Uma educação pela pedra: por lições;
para aprender da pedra, freqüentá-la;
captar sua voz inenfática, impessoal
(pela de dicção ela começa as aulas).
A lição de moral, sua resistência fria
ao que flui e a fluir, a ser maleada;
a de poética, sua carnadura concreta;
a de economia, seu adensar-se compacta:
lições de pedra (de fora para dentro,
cartilha muda), para quem soletrá-la.
Outra educação pela pedra: no Sertão
(de dentro para fora, e pré-didática).
No Sertão a pedra não sabe lecionar,
e se lecionasse, não ensinaria nada;
lá não se aprende a pedra; lá a pedra,
uma pedra de nascença, entranha a alma.
A educação pela pedra, 1966
ANÁLISE
João Cabral de Melo Neto consagrou-se como um dos maiores poetas dos últimos tempos graças ao seu estilo pouco usual. João era seco tanto que fez uma poesia sobre a pedra!!. Aqui a pedra ensina ao homem. A pedra, um objeto inanimado, duro, frio, que à princípio não tem nenhuma qualidade, não demonstra nada, não faz nada, é passada despercebida, ganha em João Cabral essa poesia fantástica. Só mesmo ele para tirar leite de pedra!.
O poeta detestava música, comparava a poesia a um cálculo matemático, relegava a emoção a segundo plano para chegar à perfeição da construção do poema, calcado na colocação das palavras precisas e fundamentais para cada espaço do papel, nada a mais, nada a menos, só a precisão, o contido, o visual.

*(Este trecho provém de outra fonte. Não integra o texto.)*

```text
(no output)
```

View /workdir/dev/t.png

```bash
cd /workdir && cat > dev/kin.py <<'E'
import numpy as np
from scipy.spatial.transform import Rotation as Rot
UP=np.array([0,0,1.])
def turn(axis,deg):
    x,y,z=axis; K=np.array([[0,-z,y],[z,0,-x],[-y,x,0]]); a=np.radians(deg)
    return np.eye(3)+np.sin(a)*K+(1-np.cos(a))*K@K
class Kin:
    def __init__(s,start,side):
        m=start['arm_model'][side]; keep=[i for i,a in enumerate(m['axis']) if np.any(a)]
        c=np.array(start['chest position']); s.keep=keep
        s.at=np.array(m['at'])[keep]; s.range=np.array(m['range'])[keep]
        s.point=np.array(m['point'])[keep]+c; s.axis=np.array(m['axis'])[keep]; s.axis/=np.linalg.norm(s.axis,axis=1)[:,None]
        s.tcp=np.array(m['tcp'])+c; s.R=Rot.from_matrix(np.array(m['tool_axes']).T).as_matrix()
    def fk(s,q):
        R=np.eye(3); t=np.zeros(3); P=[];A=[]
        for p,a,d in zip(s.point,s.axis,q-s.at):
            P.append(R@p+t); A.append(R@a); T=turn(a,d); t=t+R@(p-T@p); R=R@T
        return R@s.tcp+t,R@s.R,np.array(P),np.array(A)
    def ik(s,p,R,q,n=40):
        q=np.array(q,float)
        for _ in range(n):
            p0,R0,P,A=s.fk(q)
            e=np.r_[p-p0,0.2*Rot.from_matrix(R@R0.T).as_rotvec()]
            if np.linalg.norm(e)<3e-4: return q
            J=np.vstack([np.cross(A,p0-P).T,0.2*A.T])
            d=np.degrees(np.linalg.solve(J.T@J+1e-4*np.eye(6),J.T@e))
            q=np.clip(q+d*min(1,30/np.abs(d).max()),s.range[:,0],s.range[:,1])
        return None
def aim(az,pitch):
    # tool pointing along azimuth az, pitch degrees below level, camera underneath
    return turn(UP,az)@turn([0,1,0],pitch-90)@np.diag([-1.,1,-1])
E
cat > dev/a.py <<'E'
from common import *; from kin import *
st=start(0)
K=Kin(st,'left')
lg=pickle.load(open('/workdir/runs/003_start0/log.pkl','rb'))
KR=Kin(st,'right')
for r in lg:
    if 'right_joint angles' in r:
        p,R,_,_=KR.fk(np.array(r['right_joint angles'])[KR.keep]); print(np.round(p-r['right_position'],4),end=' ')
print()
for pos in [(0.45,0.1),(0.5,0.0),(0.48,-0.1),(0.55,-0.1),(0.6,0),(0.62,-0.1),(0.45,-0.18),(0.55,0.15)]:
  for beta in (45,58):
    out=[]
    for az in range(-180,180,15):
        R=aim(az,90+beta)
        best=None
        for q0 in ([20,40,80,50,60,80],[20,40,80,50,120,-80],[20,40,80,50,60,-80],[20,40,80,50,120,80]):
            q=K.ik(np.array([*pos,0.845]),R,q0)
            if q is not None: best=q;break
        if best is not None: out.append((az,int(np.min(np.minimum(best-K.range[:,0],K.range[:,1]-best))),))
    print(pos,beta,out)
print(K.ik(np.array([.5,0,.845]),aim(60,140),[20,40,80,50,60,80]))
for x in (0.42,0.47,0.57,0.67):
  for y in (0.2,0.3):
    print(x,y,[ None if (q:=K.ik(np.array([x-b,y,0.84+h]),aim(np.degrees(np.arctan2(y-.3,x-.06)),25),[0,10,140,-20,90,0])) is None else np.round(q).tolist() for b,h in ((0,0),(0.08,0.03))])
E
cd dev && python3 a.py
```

Sobre o poeta, que morreu em 9 de outubro de 1999, os concretistas Haroldo e Augusto de Campos falam:
"É quase impossível falar sobre João Cabral sem recorrer abundantemente aos seus próprios versos. É que Cabral, como Mallarmé no século passado, como Pound e Maiakóvski, no presente, é um poeta-crítico, ou seja, um poeta que analisa e critica o próprio fazer poético em seus poemas [...] a melhor crítica de poesia que se fez neste século não foi feita por críticos, mas por poetas, em poemas como (...) "Antiode", em "Psicologia da composição", em "A palo seco", de João Cabral. [...] Contra os que querem "poetizar o seu poema", fazê-lo dócil, submisso às concessões sentimentais, Cabral (...) opõe o dique de sua poesia-prosa, sua poesia-crítica, sua poesia-pedra".
Augusto de Campos, "Da antiode à antilira", texto de 1966, reeditado em Poesia, antipoesia, antropofagia, Cortez & Moraes, 1978.
"A obra de JCMN, obra que está longe de seu término e que nos reserva ainda muitas surpresas, é hoje sem dúvida a que mantém maior unidade e coerência de produção, dentro de um alto gabarito, na poesia brasileira. Obra que honraria qualquer literatura e que em qualquer literatura seria rara pela sua qualidade [...] entre os poetas, especialmente na nova geração, a poesia de JCMN tem um lugar privilegiado: o lugar cartesiano da lucidez mais extrema".
Haroldo de Campos, "O geômetra engajado", texto de 1963, reeditado em Metalinguagem e outras metas, 4ª ed. revista e ampliada, Perspectiva, 1992.